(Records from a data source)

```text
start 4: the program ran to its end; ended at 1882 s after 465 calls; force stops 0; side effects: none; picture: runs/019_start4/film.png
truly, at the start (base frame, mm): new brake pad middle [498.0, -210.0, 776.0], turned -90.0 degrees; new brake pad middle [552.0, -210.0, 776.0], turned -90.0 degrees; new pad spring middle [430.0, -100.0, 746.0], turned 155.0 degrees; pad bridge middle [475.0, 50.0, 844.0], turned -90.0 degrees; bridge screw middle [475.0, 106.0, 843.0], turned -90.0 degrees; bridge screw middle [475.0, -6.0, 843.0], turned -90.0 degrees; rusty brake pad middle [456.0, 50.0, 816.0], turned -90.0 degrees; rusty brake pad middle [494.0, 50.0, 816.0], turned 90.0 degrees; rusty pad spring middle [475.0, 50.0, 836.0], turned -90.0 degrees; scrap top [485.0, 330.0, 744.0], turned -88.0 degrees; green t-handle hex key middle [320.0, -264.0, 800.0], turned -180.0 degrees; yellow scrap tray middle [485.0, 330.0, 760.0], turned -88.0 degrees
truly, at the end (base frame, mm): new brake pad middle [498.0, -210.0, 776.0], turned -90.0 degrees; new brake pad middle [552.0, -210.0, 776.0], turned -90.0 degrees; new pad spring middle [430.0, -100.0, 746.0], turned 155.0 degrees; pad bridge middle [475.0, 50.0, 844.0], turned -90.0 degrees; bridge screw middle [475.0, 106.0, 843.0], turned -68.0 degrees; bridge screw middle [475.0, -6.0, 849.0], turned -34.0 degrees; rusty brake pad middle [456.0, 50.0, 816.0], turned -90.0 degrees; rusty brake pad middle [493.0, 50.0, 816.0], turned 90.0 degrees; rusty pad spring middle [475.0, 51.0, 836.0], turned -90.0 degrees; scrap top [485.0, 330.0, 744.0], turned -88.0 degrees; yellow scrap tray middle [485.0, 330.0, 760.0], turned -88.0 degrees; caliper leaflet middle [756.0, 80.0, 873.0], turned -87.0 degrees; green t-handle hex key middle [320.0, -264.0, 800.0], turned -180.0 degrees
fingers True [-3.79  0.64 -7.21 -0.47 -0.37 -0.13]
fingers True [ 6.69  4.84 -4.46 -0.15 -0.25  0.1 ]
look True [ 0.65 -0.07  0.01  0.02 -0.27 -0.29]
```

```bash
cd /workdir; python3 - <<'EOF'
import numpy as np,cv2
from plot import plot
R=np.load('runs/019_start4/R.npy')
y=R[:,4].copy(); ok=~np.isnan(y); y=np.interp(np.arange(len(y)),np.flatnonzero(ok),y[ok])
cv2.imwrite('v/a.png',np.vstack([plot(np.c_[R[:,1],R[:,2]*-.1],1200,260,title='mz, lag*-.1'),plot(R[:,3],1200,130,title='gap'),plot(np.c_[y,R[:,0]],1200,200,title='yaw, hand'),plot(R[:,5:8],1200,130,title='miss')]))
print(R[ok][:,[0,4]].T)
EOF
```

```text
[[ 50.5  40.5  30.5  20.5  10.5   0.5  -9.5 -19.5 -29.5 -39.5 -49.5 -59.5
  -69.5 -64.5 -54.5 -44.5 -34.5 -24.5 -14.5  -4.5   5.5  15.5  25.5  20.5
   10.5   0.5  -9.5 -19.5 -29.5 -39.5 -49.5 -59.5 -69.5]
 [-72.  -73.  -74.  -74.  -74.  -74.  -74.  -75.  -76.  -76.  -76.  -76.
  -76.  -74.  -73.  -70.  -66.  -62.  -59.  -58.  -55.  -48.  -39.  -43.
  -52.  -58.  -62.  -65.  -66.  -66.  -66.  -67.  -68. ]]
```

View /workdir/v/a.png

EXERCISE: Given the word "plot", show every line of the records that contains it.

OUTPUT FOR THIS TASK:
from plot import plot
cv2.imwrite('v/a.png',np.vstack([plot(np.c_[R[:,1],R[:,2]*-.1],1200,260,title='mz, lag*-.1'),plot(R[:,3],1200,130,title='gap'),plot(np.c_[y,R[:,0]],1200,200,title='yaw, hand'),plot(R[:,5:8],1200,130,title='miss')]))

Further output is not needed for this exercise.